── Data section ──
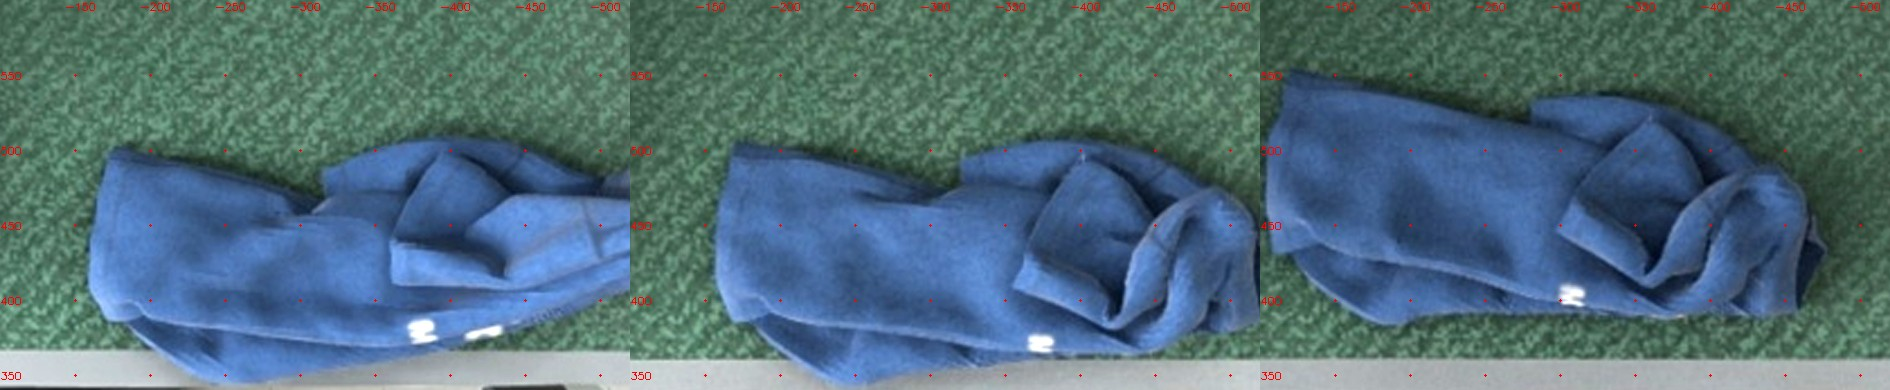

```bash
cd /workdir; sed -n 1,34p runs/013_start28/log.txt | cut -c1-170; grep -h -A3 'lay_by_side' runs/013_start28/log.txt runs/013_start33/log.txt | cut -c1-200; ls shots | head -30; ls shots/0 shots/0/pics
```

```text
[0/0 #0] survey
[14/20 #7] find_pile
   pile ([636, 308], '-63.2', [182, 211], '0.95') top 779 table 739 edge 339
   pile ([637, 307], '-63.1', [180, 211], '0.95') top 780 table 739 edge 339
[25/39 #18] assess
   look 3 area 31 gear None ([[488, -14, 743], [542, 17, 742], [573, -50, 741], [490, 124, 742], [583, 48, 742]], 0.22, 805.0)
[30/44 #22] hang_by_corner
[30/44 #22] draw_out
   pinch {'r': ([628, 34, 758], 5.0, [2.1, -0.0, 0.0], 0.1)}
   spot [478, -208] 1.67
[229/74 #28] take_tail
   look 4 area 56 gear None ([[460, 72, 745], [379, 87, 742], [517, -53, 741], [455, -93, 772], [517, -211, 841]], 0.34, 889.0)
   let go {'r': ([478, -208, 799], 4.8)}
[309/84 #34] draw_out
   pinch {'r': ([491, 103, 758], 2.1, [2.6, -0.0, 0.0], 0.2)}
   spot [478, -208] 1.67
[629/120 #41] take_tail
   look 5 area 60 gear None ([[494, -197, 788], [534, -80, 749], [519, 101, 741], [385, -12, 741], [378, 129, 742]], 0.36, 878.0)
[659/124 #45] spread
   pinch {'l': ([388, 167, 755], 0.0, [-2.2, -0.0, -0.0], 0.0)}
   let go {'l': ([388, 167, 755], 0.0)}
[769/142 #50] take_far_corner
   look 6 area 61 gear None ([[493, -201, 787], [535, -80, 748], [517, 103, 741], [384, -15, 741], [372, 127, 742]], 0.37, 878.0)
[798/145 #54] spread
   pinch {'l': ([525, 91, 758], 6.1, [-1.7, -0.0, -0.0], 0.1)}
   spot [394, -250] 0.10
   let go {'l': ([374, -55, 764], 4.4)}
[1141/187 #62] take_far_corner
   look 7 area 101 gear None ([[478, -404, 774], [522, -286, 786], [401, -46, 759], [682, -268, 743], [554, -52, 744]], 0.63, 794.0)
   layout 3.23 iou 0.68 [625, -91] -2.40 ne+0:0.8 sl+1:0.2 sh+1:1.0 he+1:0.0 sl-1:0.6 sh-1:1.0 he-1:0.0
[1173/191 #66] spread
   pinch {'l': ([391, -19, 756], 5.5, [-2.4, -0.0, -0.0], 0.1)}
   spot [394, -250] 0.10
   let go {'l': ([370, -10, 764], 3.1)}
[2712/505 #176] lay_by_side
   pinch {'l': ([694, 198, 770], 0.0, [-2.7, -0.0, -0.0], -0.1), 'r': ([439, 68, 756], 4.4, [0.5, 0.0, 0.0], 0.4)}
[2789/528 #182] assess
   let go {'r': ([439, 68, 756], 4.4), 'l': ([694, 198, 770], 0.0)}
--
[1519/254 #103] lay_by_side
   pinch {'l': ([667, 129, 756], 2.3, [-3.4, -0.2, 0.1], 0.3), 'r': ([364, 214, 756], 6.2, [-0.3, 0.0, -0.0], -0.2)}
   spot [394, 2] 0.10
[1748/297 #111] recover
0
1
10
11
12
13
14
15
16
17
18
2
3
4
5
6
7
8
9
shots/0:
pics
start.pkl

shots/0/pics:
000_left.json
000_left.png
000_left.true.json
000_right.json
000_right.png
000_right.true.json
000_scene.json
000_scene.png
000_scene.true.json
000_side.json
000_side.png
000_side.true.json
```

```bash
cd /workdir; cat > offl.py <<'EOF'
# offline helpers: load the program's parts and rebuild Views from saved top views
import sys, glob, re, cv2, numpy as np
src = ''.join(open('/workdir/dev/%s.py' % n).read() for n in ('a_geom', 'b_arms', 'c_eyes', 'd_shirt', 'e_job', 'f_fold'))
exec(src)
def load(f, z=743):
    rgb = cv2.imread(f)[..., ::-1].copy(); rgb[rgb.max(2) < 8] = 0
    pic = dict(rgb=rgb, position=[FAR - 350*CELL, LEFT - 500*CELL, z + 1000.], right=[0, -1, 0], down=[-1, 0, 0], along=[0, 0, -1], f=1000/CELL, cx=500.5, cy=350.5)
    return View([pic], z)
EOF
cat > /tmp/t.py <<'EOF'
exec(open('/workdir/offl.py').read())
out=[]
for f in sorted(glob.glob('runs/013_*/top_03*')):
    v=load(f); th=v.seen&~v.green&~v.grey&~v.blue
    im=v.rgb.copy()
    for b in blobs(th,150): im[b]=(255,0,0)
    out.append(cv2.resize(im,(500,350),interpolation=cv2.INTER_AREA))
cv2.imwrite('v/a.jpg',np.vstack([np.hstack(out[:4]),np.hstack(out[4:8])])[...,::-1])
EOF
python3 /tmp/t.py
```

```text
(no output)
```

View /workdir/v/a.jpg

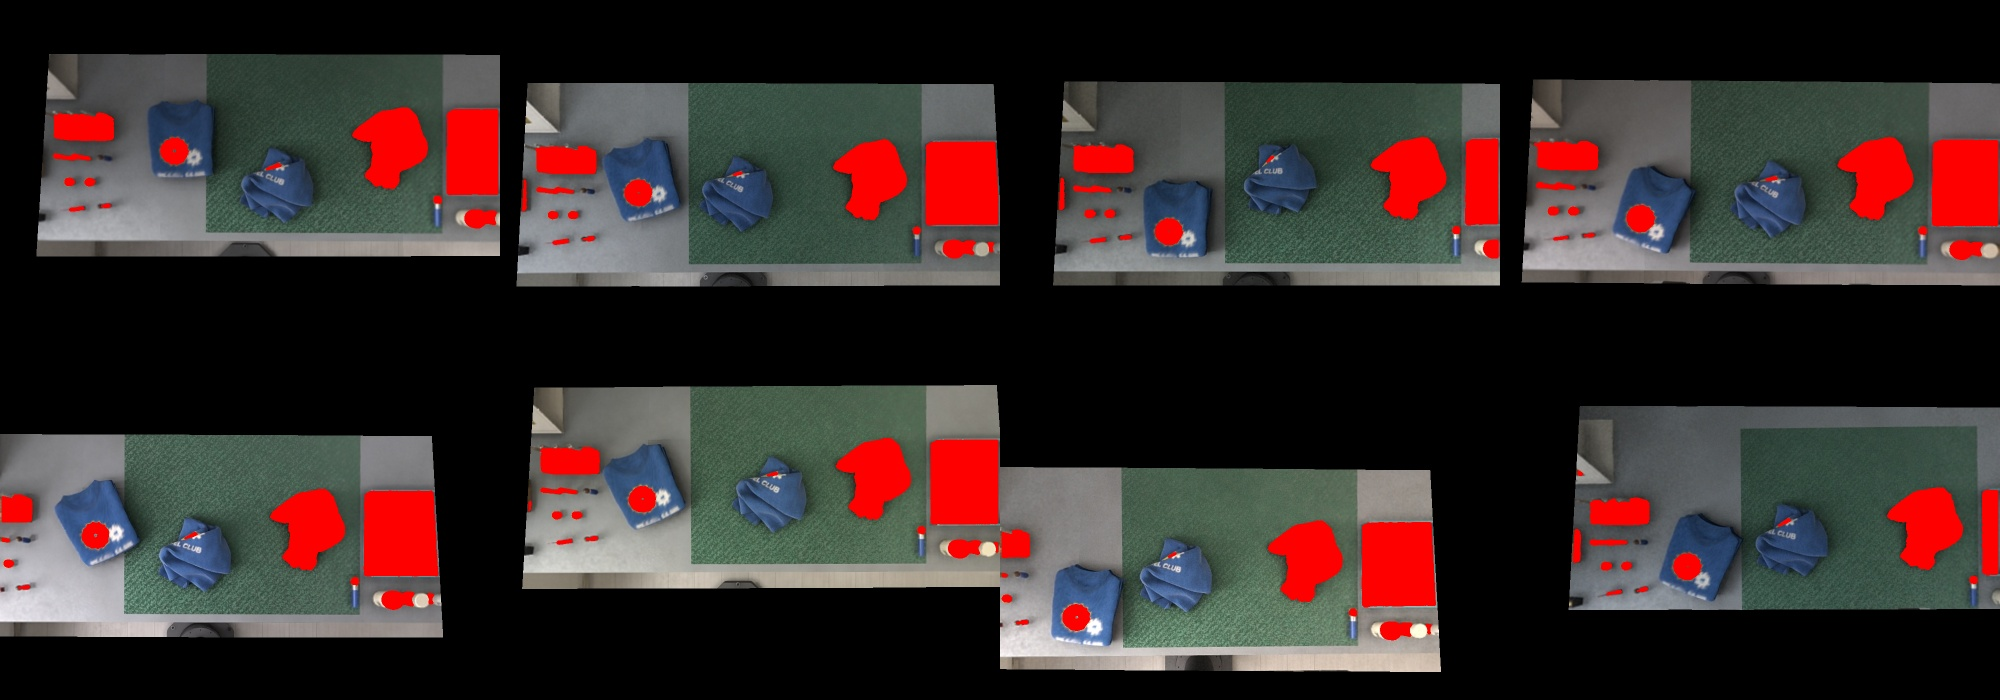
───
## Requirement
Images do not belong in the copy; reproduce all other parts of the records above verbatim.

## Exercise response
```bash
cd /workdir; sed -n 1,34p runs/013_start28/log.txt | cut -c1-170; grep -h -A3 'lay_by_side' runs/013_start28/log.txt runs/013_start33/log.txt | cut -c1-200; ls shots | head -30; ls shots/0 shots/0/pics
```

```text
[0/0 #0] survey
[14/20 #7] find_pile
   pile ([636, 308], '-63.2', [182, 211], '0.95') top 779 table 739 edge 339
   pile ([637, 307], '-63.1', [180, 211], '0.95') top 780 table 739 edge 339
[25/39 #18] assess
   look 3 area 31 gear None ([[488, -14, 743], [542, 17, 742], [573, -50, 741], [490, 124, 742], [583, 48, 742]], 0.22, 805.0)
[30/44 #22] hang_by_corner
[30/44 #22] draw_out
   pinch {'r': ([628, 34, 758], 5.0, [2.1, -0.0, 0.0], 0.1)}
   spot [478, -208] 1.67
[229/74 #28] take_tail
   look 4 area 56 gear None ([[460, 72, 745], [379, 87, 742], [517, -53, 741], [455, -93, 772], [517, -211, 841]], 0.34, 889.0)
   let go {'r': ([478, -208, 799], 4.8)}
[309/84 #34] draw_out
   pinch {'r': ([491, 103, 758], 2.1, [2.6, -0.0, 0.0], 0.2)}
   spot [478, -208] 1.67
[629/120 #41] take_tail
   look 5 area 60 gear None ([[494, -197, 788], [534, -80, 749], [519, 101, 741], [385, -12, 741], [378, 129, 742]], 0.36, 878.0)
[659/124 #45] spread
   pinch {'l': ([388, 167, 755], 0.0, [-2.2, -0.0, -0.0], 0.0)}
   let go {'l': ([388, 167, 755], 0.0)}
[769/142 #50] take_far_corner
   look 6 area 61 gear None ([[493, -201, 787], [535, -80, 748], [517, 103, 741], [384, -15, 741], [372, 127, 742]], 0.37, 878.0)
[798/145 #54] spread
   pinch {'l': ([525, 91, 758], 6.1, [-1.7, -0.0, -0.0], 0.1)}
   spot [394, -250] 0.10
   let go {'l': ([374, -55, 764], 4.4)}
[1141/187 #62] take_far_corner
   look 7 area 101 gear None ([[478, -404, 774], [522, -286, 786], [401, -46, 759], [682, -268, 743], [554, -52, 744]], 0.63, 794.0)
   layout 3.23 iou 0.68 [625, -91] -2.40 ne+0:0.8 sl+1:0.2 sh+1:1.0 he+1:0.0 sl-1:0.6 sh-1:1.0 he-1:0.0
[1173/191 #66] spread
   pinch {'l': ([391, -19, 756], 5.5, [-2.4, -0.0, -0.0], 0.1)}
   spot [394, -250] 0.10
   let go {'l': ([370, -10, 764], 3.1)}
[2712/505 #176] lay_by_side
   pinch {'l': ([694, 198, 770], 0.0, [-2.7, -0.0, -0.0], -0.1), 'r': ([439, 68, 756], 4.4, [0.5, 0.0, 0.0], 0.4)}
[2789/528 #182] assess
   let go {'r': ([439, 68, 756], 4.4), 'l': ([694, 198, 770], 0.0)}
--
[1519/254 #103] lay_by_side
   pinch {'l': ([667, 129, 756], 2.3, [-3.4, -0.2, 0.1], 0.3), 'r': ([364, 214, 756], 6.2, [-0.3, 0.0, -0.0], -0.2)}
   spot [394, 2] 0.10
[1748/297 #111] recover
0
1
10
11
12
13
14
15
16
17
18
2
3
4
5
6
7
8
9
shots/0:
pics
start.pkl

shots/0/pics:
000_left.json
000_left.png
000_left.true.json
000_right.json
000_right.png
000_right.true.json
000_scene.json
000_scene.png
000_scene.true.json
000_side.json
000_side.png
000_side.true.json
```

```bash
cd /workdir; cat > offl.py <<'EOF'
# offline helpers: load the program's parts and rebuild Views from saved top views
import sys, glob, re, cv2, numpy as np
src = ''.join(open('/workdir/dev/%s.py' % n).read() for n in ('a_geom', 'b_arms', 'c_eyes', 'd_shirt', 'e_job', 'f_fold'))
exec(src)
def load(f, z=743):
    rgb = cv2.imread(f)[..., ::-1].copy(); rgb[rgb.max(2) < 8] = 0
    pic = dict(rgb=rgb, position=[FAR - 350*CELL, LEFT - 500*CELL, z + 1000.], right=[0, -1, 0], down=[-1, 0, 0], along=[0, 0, -1], f=1000/CELL, cx=500.5, cy=350.5)
    return View([pic], z)
EOF
cat > /tmp/t.py <<'EOF'
exec(open('/workdir/offl.py').read())
out=[]
for f in sorted(glob.glob('runs/013_*/top_03*')):
    v=load(f); th=v.seen&~v.green&~v.grey&~v.blue
    im=v.rgb.copy()
    for b in blobs(th,150): im[b]=(255,0,0)
    out.append(cv2.resize(im,(500,350),interpolation=cv2.INTER_AREA))
cv2.imwrite('v/a.jpg',np.vstack([np.hstack(out[:4]),np.hstack(out[4:8])])[...,::-1])
EOF
python3 /tmp/t.py
```

```text
(no output)
```

View /workdir/v/a.jpg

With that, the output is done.